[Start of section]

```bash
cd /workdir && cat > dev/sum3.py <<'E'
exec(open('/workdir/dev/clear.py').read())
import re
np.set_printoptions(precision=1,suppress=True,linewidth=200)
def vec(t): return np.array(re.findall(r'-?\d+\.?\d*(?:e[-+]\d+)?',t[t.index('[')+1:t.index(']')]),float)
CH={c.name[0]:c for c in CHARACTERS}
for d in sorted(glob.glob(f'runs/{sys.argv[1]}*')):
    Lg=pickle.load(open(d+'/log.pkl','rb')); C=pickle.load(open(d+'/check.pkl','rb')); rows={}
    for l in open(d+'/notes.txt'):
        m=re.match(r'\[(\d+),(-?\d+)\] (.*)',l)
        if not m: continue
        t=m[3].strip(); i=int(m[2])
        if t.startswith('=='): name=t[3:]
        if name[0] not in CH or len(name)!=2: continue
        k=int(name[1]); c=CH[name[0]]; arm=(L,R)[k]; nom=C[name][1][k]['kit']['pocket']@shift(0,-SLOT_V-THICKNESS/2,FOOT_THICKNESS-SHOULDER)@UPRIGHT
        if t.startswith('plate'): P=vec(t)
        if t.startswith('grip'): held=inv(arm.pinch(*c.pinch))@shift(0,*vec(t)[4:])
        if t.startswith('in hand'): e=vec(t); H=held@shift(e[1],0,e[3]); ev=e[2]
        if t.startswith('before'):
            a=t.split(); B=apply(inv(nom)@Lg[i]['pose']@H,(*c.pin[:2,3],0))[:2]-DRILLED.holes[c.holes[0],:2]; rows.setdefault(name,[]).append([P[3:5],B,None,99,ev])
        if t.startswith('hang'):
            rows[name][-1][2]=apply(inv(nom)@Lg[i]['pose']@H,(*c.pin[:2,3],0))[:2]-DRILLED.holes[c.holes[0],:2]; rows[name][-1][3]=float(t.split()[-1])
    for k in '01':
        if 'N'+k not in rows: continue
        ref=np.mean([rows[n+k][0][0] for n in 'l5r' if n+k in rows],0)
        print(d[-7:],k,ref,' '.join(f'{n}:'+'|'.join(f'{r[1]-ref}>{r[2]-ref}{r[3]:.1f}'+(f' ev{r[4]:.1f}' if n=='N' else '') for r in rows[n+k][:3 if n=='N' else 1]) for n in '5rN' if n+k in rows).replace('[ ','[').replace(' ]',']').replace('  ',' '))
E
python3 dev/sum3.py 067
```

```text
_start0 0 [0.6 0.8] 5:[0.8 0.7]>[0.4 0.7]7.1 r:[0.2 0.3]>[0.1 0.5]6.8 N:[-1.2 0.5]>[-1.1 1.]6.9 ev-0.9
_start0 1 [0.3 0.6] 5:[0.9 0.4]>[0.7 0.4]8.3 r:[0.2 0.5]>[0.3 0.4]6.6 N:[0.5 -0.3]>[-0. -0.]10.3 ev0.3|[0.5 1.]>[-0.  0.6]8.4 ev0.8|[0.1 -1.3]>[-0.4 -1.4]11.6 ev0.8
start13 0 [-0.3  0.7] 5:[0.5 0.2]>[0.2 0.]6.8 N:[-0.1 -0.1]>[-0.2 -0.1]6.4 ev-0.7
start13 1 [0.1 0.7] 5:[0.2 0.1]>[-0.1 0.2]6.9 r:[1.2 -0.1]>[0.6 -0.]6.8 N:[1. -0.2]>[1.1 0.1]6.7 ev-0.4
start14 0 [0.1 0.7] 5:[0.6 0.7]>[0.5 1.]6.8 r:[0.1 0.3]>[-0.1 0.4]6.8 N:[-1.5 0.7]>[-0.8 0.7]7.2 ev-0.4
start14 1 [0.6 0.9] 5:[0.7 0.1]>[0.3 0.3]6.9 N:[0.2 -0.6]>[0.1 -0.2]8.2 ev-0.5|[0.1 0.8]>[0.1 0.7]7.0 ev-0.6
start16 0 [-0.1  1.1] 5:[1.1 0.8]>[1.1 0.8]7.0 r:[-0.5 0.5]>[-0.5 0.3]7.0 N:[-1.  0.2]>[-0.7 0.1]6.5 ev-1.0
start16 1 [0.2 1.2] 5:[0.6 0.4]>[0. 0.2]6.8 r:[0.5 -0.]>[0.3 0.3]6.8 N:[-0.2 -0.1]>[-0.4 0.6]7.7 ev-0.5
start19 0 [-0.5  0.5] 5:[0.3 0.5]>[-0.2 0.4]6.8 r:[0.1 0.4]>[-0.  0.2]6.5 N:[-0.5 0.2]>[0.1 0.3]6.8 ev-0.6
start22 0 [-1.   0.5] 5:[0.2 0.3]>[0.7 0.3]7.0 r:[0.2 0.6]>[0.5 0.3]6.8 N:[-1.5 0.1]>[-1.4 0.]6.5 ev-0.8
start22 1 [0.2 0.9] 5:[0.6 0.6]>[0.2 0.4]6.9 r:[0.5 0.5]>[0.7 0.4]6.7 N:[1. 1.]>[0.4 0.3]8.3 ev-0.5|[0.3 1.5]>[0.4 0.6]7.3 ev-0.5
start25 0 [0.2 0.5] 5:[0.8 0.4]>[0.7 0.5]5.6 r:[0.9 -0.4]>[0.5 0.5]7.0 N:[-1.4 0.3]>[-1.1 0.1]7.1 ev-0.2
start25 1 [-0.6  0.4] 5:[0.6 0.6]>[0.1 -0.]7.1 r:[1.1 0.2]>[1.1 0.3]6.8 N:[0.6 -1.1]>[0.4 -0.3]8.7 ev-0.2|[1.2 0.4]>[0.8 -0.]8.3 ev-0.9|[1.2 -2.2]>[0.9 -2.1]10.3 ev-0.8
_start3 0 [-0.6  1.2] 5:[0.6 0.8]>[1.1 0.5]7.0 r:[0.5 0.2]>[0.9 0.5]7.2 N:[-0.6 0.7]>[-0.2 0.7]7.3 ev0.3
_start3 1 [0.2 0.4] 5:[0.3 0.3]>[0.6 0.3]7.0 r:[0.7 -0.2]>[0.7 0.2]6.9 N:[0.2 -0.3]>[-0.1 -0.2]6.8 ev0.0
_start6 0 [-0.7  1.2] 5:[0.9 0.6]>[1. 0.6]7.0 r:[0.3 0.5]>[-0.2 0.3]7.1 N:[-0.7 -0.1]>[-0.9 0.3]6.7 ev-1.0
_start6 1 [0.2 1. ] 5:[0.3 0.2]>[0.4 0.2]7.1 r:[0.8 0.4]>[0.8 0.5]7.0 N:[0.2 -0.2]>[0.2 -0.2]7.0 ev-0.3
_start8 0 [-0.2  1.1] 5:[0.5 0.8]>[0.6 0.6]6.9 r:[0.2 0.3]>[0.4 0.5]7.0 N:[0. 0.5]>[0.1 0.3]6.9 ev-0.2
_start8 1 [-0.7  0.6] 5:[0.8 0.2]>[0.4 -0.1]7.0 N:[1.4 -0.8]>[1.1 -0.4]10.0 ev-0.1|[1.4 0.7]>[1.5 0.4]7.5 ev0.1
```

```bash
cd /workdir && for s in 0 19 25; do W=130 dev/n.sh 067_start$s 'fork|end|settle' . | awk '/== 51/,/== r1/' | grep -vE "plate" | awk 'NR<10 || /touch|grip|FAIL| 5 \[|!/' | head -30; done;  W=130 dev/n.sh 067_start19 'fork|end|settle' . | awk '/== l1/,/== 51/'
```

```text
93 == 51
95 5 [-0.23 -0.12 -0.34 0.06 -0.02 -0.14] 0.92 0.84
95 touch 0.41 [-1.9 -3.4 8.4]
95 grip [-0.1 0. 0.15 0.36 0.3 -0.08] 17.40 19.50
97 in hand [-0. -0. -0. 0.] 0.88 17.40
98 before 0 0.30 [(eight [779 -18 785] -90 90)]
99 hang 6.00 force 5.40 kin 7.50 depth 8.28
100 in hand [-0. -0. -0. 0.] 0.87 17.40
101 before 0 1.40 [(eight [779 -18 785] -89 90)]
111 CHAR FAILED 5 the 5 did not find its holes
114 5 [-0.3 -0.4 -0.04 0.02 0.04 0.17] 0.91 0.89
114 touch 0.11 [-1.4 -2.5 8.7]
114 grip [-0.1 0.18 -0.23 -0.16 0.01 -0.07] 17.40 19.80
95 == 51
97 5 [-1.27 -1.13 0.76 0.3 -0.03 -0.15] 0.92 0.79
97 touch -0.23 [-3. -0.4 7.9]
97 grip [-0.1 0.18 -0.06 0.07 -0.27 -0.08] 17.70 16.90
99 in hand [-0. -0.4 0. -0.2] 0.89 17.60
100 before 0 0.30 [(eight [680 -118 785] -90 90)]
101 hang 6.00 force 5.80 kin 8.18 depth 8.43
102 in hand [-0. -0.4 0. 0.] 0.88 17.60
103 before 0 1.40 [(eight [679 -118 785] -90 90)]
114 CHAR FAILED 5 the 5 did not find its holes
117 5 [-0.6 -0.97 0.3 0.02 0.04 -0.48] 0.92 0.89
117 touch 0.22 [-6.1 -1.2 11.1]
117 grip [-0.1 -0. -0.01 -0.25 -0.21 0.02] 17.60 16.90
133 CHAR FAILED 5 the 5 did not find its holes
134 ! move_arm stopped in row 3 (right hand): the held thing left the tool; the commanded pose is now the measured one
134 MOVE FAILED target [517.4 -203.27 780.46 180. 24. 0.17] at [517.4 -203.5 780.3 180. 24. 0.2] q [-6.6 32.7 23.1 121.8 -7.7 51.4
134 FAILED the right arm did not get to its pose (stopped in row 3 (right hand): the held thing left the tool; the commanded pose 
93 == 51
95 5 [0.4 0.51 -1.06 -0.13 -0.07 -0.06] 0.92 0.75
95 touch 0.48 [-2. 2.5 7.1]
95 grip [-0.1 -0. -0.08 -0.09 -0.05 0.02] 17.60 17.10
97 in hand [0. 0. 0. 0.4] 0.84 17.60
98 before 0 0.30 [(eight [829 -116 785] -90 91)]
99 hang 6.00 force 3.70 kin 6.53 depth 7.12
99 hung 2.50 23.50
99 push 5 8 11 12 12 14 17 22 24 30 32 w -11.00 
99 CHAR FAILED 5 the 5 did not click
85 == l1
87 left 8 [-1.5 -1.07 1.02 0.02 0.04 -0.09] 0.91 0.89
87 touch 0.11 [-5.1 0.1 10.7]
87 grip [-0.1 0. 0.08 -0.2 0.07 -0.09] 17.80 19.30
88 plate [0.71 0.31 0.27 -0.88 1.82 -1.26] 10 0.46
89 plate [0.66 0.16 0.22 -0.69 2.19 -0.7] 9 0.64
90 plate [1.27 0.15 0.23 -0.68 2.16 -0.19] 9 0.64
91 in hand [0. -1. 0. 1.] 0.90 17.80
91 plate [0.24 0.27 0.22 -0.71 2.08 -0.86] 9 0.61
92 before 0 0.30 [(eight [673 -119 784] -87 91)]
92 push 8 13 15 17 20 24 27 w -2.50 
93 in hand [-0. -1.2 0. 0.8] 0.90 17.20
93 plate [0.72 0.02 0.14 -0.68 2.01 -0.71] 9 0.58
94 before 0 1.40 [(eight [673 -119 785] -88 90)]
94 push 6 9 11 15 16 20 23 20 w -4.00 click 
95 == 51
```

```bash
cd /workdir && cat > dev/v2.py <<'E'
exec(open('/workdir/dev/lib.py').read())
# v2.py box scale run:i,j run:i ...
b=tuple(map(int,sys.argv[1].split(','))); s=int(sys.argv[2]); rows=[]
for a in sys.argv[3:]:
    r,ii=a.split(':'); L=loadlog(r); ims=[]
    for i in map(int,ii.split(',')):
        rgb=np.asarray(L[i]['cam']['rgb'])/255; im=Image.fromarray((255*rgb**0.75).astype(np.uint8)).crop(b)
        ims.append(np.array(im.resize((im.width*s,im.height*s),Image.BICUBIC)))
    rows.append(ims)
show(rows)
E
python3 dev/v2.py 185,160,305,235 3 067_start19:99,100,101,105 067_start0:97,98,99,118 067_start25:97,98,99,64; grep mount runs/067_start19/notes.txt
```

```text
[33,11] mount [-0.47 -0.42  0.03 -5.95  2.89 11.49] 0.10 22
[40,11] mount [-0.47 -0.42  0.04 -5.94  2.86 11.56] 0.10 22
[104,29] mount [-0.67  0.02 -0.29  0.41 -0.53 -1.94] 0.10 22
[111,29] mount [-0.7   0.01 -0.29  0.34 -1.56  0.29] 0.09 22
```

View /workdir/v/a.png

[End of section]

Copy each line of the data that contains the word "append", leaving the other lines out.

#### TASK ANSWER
            a=t.split(); B=apply(inv(nom)@Lg[i]['pose']@H,(*c.pin[:2,3],0))[:2]-DRILLED.holes[c.holes[0],:2]; rows.setdefault(name,[]).append([P[3:5],B,None,99,ev])
        ims.append(np.array(im.resize((im.width*s,im.height*s),Image.BICUBIC)))
    rows.append(ims)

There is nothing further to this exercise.